Dizer que o metro quadrado em São Paulo está em torno de R$ 12.055 é verdade e quase inútil para avaliar um imóvel específico. Essa média reúne Itaim Bibi, onde o m² pode superar R$ 24.000, e Higienópolis, perto de R$ 12.700 — e o próprio Itaim tem dispersão interna que vai de cerca de R$ 19.500 a R$ 31.500 conforme o trecho e o prédio.

Em São Paulo a variação relevante não é só entre bairros: é dentro deles. Uma avaliação séria começa no trecho e no prédio, não no índice municipal. Quem aplica o percentual da cidade sobre o valor de compra chega a um número que pode estar errado nos dois sentidos.

O contexto que mudou: mais estoque, mesma demanda

Em 2025 os lançamentos residenciais em São Paulo cresceram cerca de 34% na comparação anual, enquanto as vendas avançaram perto de 9%. A distância entre esses dois números é o dado mais importante para quem vai avaliar um imóvel hoje: o estoque disponível está crescendo mais rápido que a absorção.

Num mercado assim, o comprador tem alternativas e tempo. Um imóvel precificado acima do que o trecho sustenta não fica caro — fica parado, e um anúncio parado perde o efeito de novidade. O desconto necessário depois costuma superar o ajuste que teria bastado no começo. Avaliar bem, aqui, é sobretudo avaliar rápido e realisticamente.

O ITBI e a isenção que muita gente desconhece

Em São Paulo o ITBI é de 3%, pago pelo comprador. Existe isenção total para a primeira compra residencial até R$ 245.527,77, valor vigente desde 1º de janeiro de 2026 — um detalhe relevante para imóveis de entrada e que raramente entra na conversa de venda.

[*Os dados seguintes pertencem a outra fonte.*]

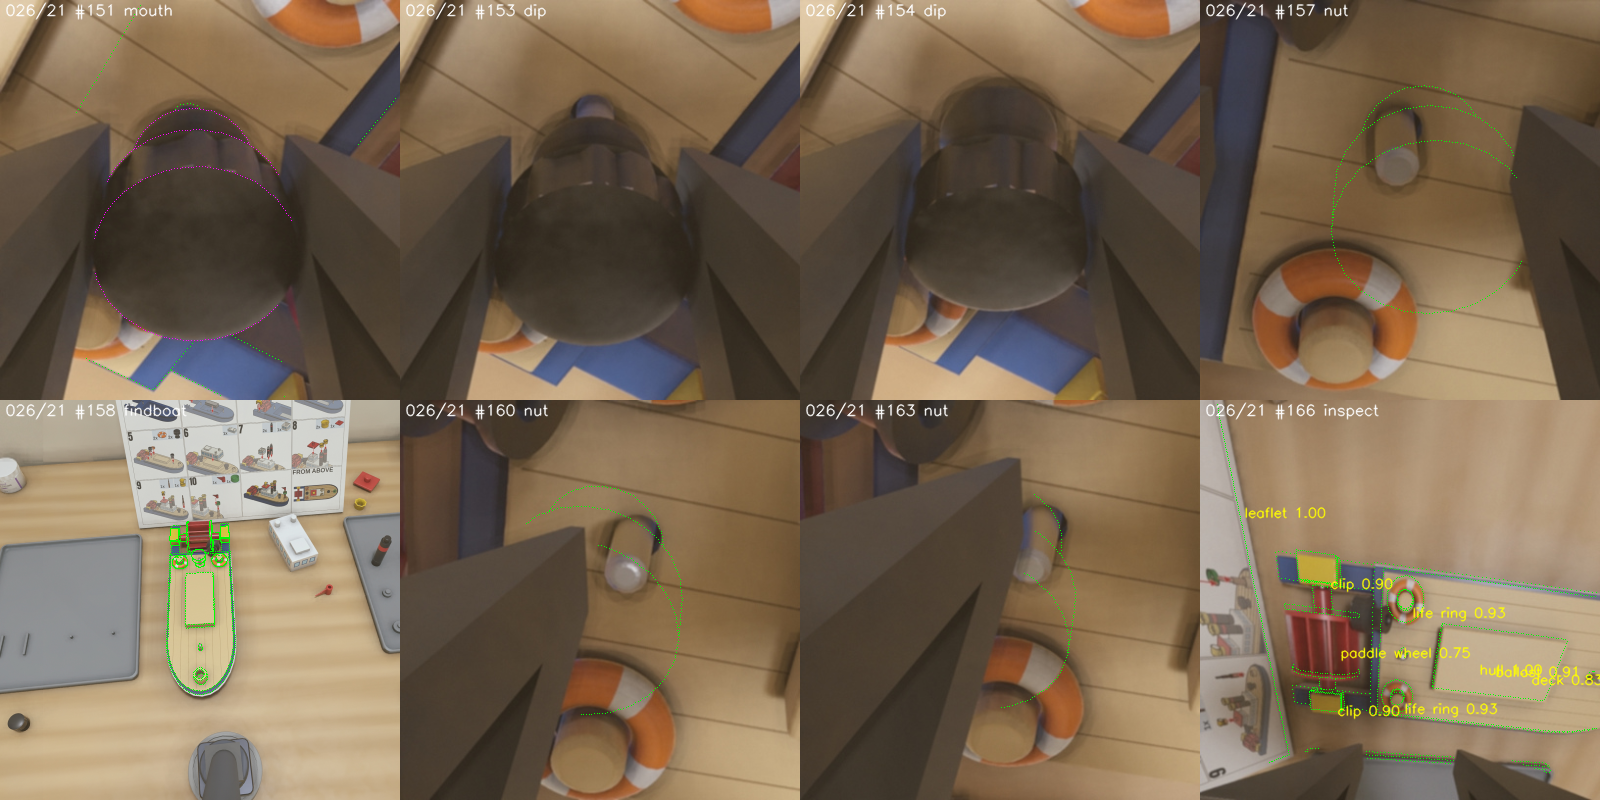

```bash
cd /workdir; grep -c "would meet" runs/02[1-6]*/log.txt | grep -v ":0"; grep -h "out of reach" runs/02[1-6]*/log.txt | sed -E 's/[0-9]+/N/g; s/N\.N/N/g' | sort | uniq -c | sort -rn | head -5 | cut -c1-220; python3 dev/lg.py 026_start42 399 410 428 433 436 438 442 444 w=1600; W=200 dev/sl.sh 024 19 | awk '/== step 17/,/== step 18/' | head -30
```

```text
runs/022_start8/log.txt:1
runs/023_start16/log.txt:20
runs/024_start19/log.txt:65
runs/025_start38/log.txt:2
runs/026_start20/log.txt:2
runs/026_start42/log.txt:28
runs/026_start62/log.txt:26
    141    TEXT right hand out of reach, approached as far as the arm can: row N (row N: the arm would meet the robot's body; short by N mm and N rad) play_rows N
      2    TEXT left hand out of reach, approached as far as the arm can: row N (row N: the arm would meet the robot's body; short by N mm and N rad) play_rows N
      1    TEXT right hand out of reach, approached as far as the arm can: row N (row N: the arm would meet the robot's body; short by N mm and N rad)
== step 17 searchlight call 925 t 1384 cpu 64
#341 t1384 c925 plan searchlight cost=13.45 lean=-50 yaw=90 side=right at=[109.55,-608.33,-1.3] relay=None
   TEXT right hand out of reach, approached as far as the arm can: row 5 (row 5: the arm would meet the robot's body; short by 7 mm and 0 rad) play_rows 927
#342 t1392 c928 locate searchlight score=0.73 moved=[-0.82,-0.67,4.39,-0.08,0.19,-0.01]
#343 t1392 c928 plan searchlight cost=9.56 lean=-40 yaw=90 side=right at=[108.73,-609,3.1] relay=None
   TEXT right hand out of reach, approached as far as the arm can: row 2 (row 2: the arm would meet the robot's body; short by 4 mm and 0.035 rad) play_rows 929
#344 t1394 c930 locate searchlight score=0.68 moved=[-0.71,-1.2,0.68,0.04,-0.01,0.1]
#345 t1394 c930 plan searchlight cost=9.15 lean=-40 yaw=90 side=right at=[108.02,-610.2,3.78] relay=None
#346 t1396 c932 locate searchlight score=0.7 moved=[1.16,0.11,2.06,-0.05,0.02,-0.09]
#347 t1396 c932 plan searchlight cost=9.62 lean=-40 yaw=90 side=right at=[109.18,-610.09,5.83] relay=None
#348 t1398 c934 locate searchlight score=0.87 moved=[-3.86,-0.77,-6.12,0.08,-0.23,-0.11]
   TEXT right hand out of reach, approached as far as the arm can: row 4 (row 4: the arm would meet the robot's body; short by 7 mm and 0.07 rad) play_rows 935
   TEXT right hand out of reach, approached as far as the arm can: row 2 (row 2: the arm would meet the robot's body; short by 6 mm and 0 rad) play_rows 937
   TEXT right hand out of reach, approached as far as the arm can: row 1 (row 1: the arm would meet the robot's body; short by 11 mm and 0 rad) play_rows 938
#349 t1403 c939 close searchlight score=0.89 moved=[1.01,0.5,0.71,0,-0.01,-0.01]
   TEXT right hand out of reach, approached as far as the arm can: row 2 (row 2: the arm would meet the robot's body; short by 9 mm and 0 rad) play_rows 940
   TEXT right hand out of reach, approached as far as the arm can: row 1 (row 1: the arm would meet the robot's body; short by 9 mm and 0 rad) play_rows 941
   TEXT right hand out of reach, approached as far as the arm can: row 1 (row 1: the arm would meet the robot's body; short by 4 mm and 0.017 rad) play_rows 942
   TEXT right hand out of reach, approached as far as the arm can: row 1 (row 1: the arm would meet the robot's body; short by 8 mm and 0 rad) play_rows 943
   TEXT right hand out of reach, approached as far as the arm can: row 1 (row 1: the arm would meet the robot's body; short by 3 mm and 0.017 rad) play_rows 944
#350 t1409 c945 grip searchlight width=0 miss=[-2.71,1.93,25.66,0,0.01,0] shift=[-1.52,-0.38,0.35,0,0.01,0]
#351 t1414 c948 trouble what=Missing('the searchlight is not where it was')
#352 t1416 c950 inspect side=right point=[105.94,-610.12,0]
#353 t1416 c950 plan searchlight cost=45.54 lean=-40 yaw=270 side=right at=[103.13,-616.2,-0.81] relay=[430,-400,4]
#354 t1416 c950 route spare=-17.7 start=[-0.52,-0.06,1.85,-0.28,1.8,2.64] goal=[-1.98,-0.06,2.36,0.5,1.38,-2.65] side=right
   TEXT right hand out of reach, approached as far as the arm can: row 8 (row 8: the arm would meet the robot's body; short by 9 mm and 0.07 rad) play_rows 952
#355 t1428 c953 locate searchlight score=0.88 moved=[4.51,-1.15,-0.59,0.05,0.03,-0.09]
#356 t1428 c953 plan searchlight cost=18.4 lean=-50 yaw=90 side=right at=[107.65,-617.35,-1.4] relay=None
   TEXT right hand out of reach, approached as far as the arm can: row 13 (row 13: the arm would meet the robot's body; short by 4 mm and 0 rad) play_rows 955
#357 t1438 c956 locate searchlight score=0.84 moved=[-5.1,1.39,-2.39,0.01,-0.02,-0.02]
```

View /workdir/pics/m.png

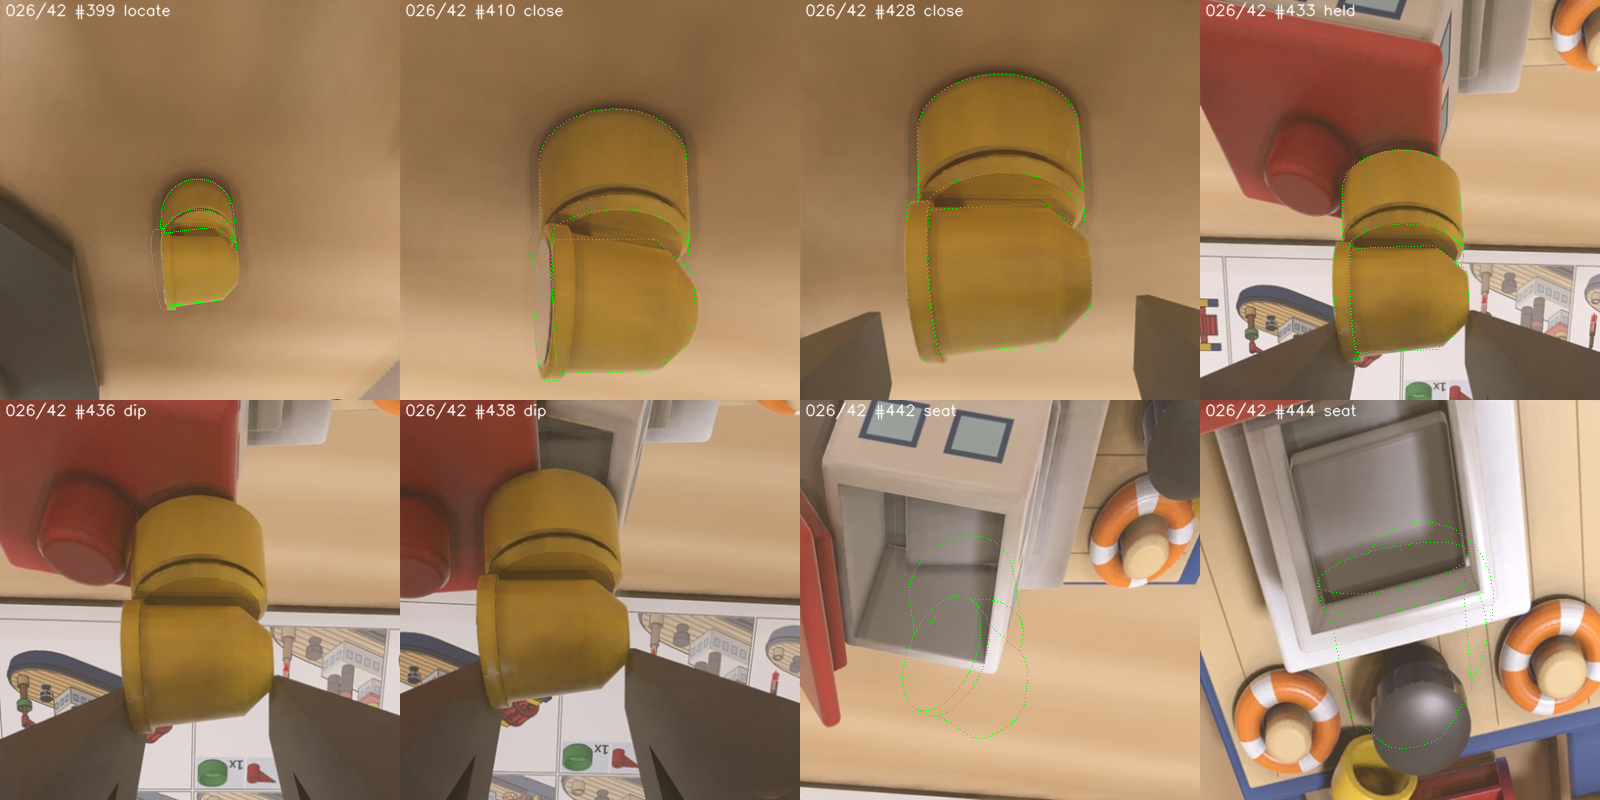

Fora dessa faixa, valem os 3% cheios, somados a escritura e registro. Isso importa para quem vende ainda que não saia do seu bolso: o caixa de fechamento do comprador compete com a entrada, de modo que o teto real que ele consegue pagar fica abaixo da capacidade de financiamento dele. Propostas que parecem baixas demais às vezes são limitadas por caixa, não por percepção de valor.

O FIFSCORE™ olha para o seu imóvel e para o seu prazo, não para o endereço em geral.

O que costuma pesar contra: valor derivado da média da cidade; imóvel competindo com estoque novo abundante; expectativa formada no ciclo anterior; preço apoiado em prestígio de bairro sem sustentação no trecho específico.

O que costuma pesar positivamente: referência de preço vinda do trecho e do prédio; documentação regular; imóvel em bairro com pouca concorrência de lançamentos; preço compatível com o ritmo de absorção atual.

Esta avaliação não substitui a perícia formal que o banco exige no financiamento — ela existe para você chegar informado antes dela.

Este exercício não é para você se a venda tem prazo fixo. Com o estoque crescendo mais rápido que a absorção, o que decide o resultado é o preço de partida, e uma avaliação encomendada para justificar um valor já escolhido só adia o ajuste — que depois sai maior.

O teste que revela o que sustenta o preço

Cruzar o preço por metro com o aluguel do mesmo bairro mostra em que o valor está apoiado. Jardins apresenta a melhor relação entre aluguel e preço das áreas analisadas, apesar de ser um dos endereços mais tradicionais da cidade. Itaim Bibi, com o m² mais alto da lista, fica entre as piores — o preço ali carrega proximidade corporativa e prestígio que o aluguel residencial não acompanha.

Preço apoiado em renda tem piso, porque há sempre quem compre pelo rendimento. Preço apoiado em prestígio ou em expectativa oscila mais quando a demanda esfria. Saber em qual dos dois o seu imóvel está muda a margem de segurança da avaliação e o quanto vale segurar o preço numa negociação.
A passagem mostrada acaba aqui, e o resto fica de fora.